Tanne’s smartest move is to make Michelle the star. Doing so helps him avoid hagiography while also providing a fresh perspective on the man in question, that of a fiercely capable woman who is at least as smart he is and not easily impressed. The clearly intended result of this is that Barack often comes off as arrogant, a man with less experience than his date who nevertheless repeatedly behaves as if he knows better than she does. Instead of anger or dismissal, though, she reacts by challenging him. He pushes, she pushes back harder. Theirs is an intellectual flirtation in which they whet one another’s minds.
All of this unfolds with a pleasant ease, though a deliberately paced one.
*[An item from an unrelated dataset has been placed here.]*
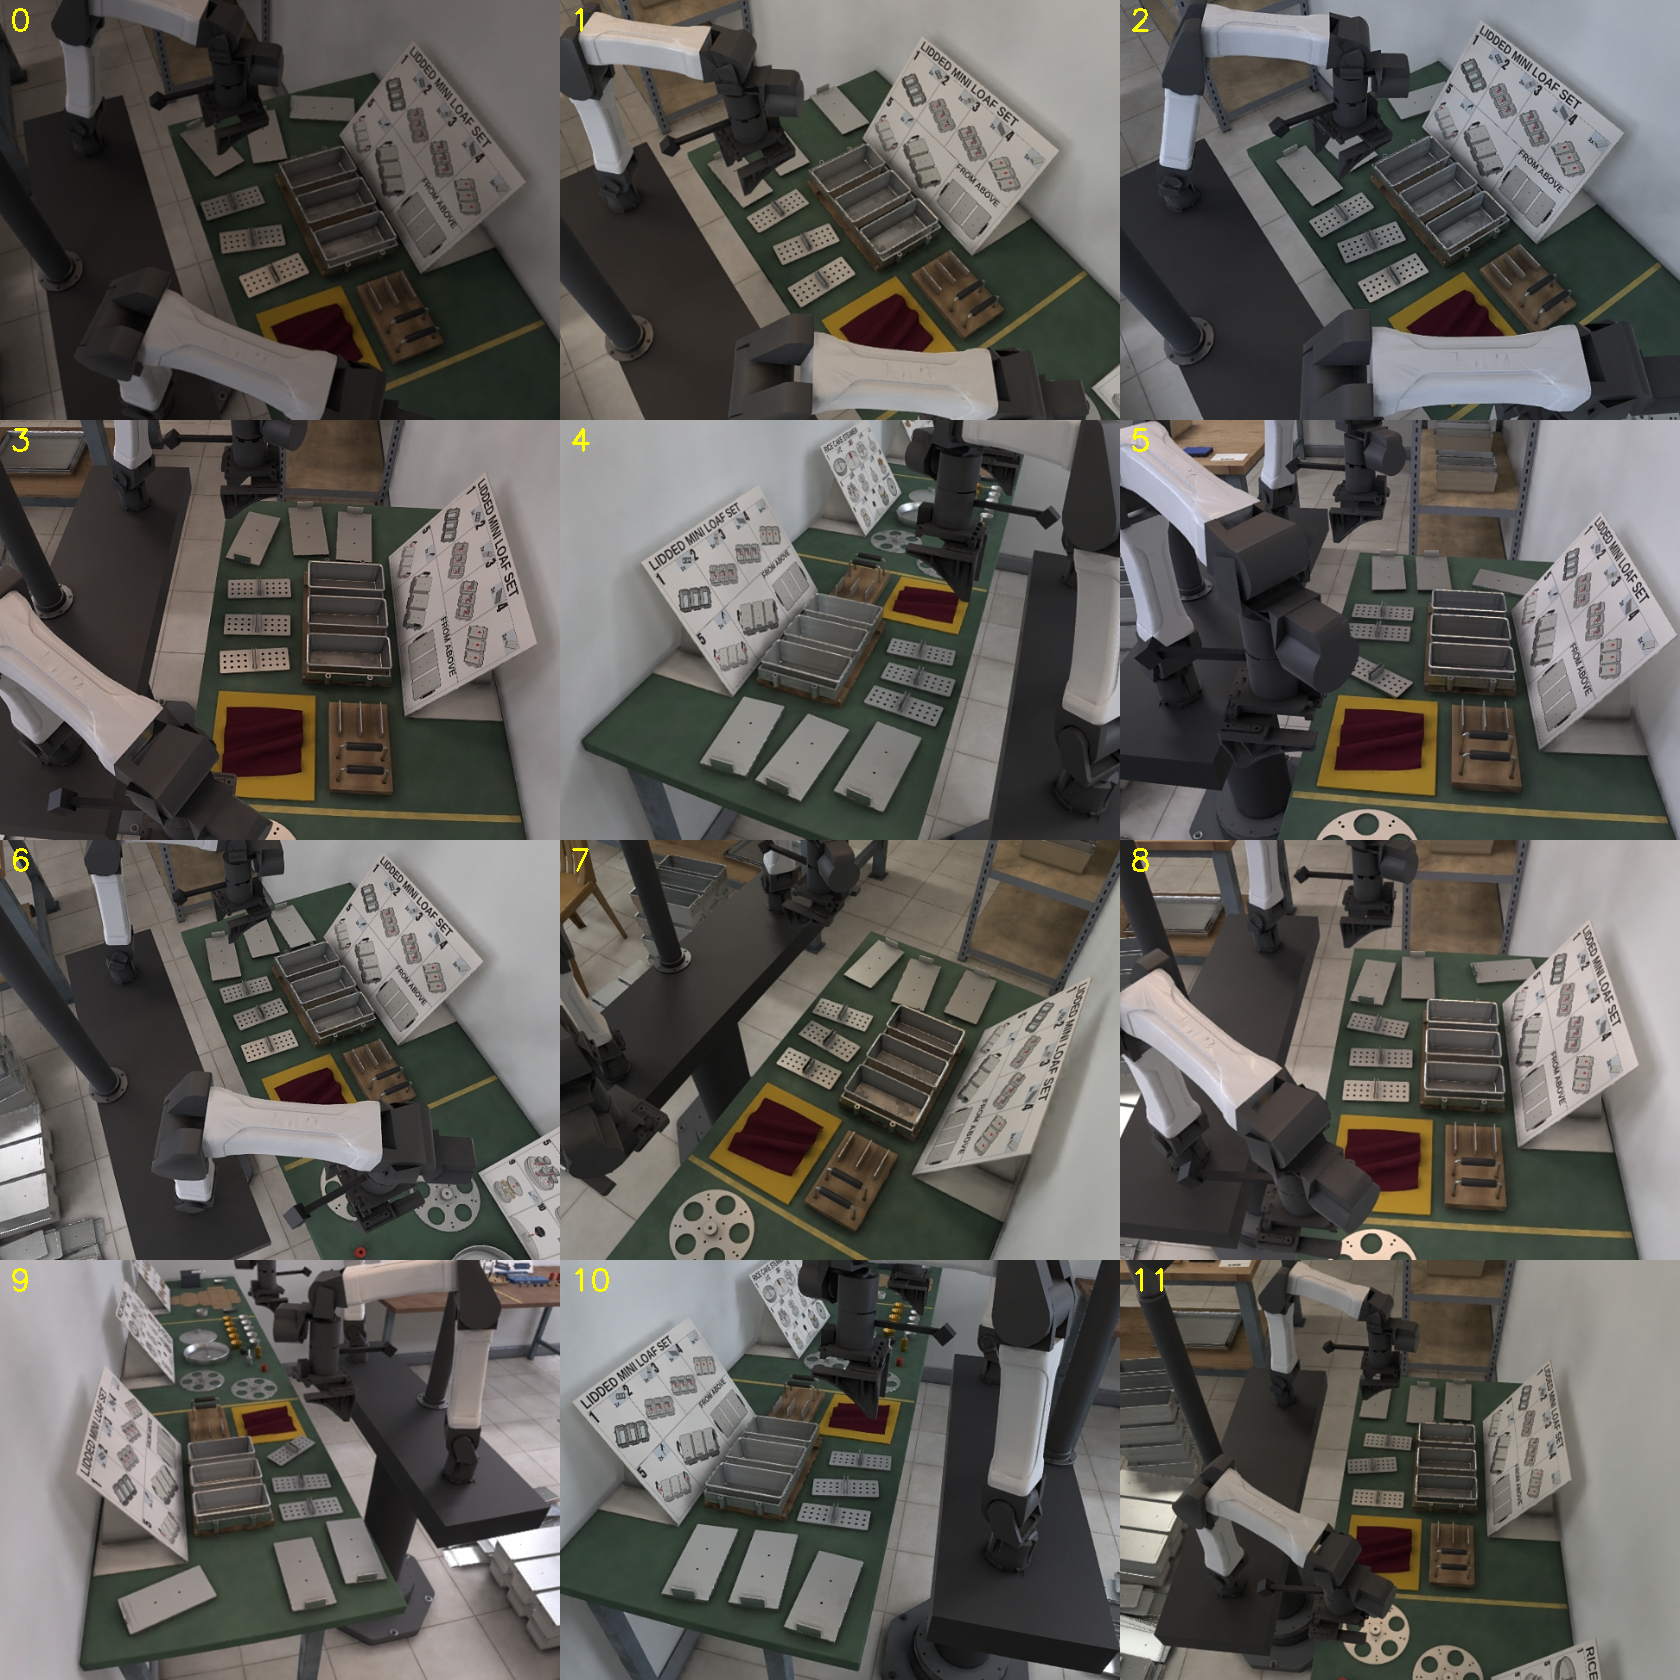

The most obvious and the most apt analog here is Richard Linklater’s Before Sunrise, though the 1980s Chicago setting also calls to mind John Hughes. Just imagine Some Kind of Wonderful or Ferris Bueller’s Day Off if the characters were black and the topics discussed more overtly political.
Tanne’s style is his own, though (well, with the help of cinematographer Patrick Scola and the sound department). He mostly avoids close-ups, opting instead for spacious, open frames. The tactility of the physical locations and the warmth of the ambient sound design serve to contextualize the subjects in an aesthetic that mirrors Southside’s thematic goals.
Tanne’s mission statement is to make an argument in favor of pragmatism and diplomacy. That may not read as the sexiest subject matter for a movie but, time and time again, he gives us scenes where even tempers and a willingness to compromise lead to greater understanding, harmony and progress. We see it in the neighborhood group that wants a community center; in the disparate interpretations black and white viewers have of Spike Lee’s Do the Right Thing; and, finally, in the way that Michelle and Barack grow closer by focusing on those things on which they don’t agree. Southside with You believes dearly in hope, no matter what’s keeping us apart. In one scene, the movie’s Barack Obama says, “Most people are basically, at their core, good people.” That’s only a cliché if you approach it cynically. In Tanne’s confident hands, it’s a source of quiet power.